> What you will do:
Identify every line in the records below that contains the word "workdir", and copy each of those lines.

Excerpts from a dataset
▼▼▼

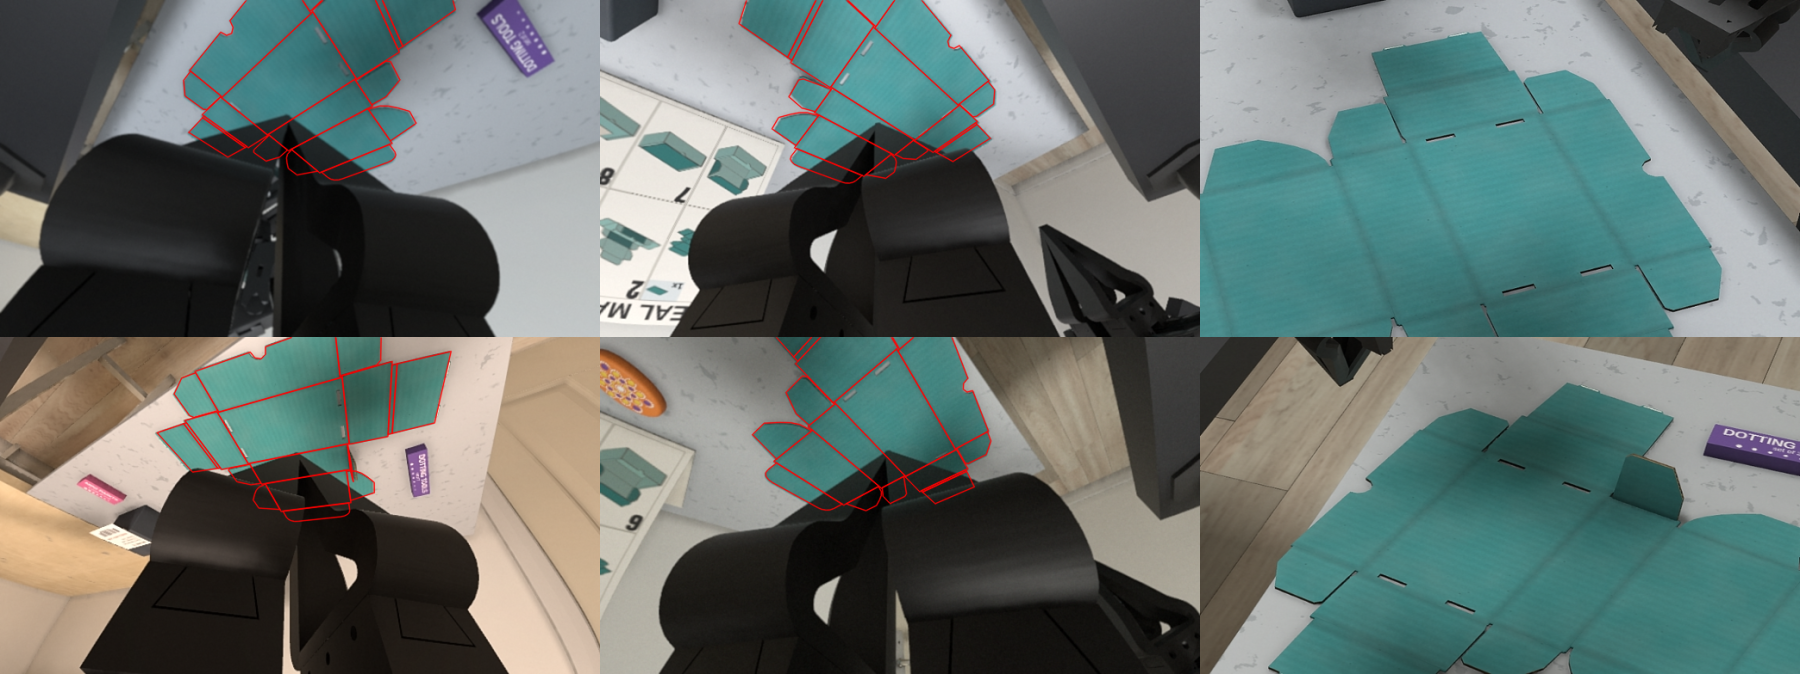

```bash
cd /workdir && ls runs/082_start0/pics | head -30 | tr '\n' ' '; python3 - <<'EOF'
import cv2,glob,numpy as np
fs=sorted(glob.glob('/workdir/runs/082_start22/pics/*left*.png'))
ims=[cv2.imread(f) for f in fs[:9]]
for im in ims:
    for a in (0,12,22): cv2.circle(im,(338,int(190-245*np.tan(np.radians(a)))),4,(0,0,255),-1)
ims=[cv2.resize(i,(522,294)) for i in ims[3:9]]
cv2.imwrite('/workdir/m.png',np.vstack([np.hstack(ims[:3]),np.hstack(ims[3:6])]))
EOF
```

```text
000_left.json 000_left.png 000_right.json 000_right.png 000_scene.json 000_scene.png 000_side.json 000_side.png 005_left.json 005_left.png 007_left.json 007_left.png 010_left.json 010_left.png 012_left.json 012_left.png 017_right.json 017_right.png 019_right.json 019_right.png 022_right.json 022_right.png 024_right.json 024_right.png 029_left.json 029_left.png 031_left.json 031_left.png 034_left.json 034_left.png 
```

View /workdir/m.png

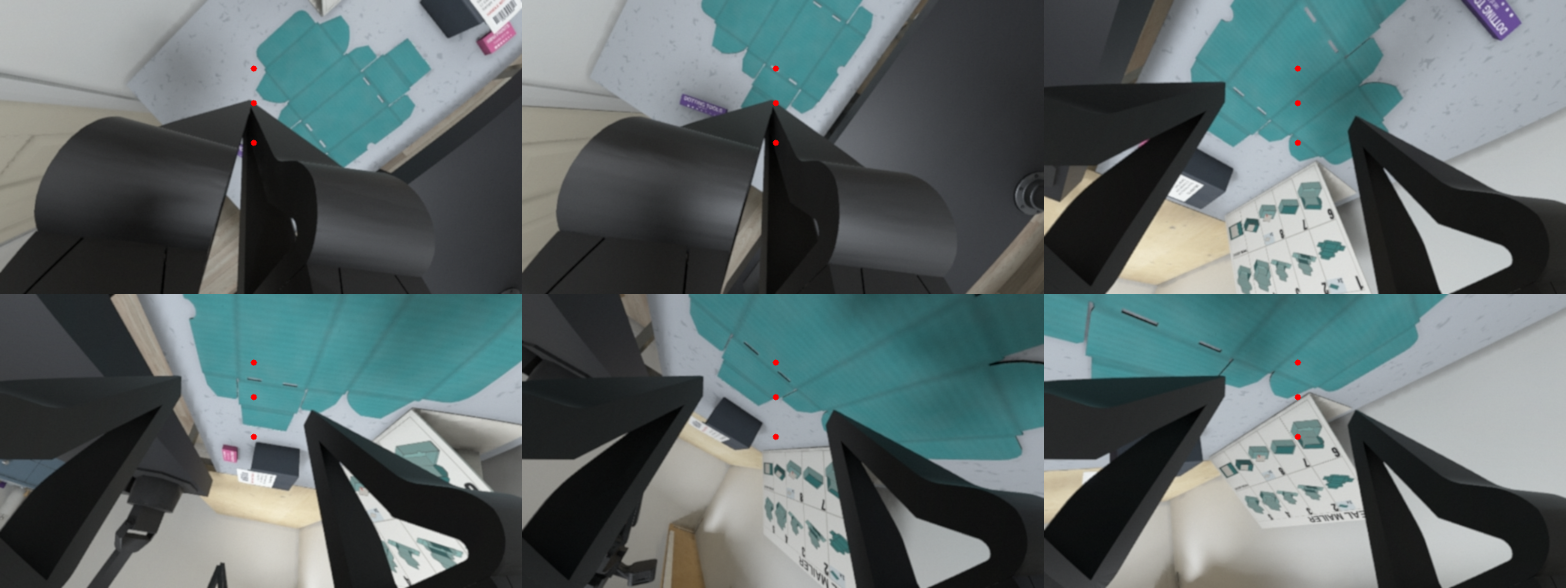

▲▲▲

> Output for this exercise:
cd /workdir && ls runs/082_start0/pics | head -30 | tr '\n' ' '; python3 - <<'EOF'
fs=sorted(glob.glob('/workdir/runs/082_start22/pics/*left*.png'))
cv2.imwrite('/workdir/m.png',np.vstack([np.hstack(ims[:3]),np.hstack(ims[3:6])]))
View /workdir/m.png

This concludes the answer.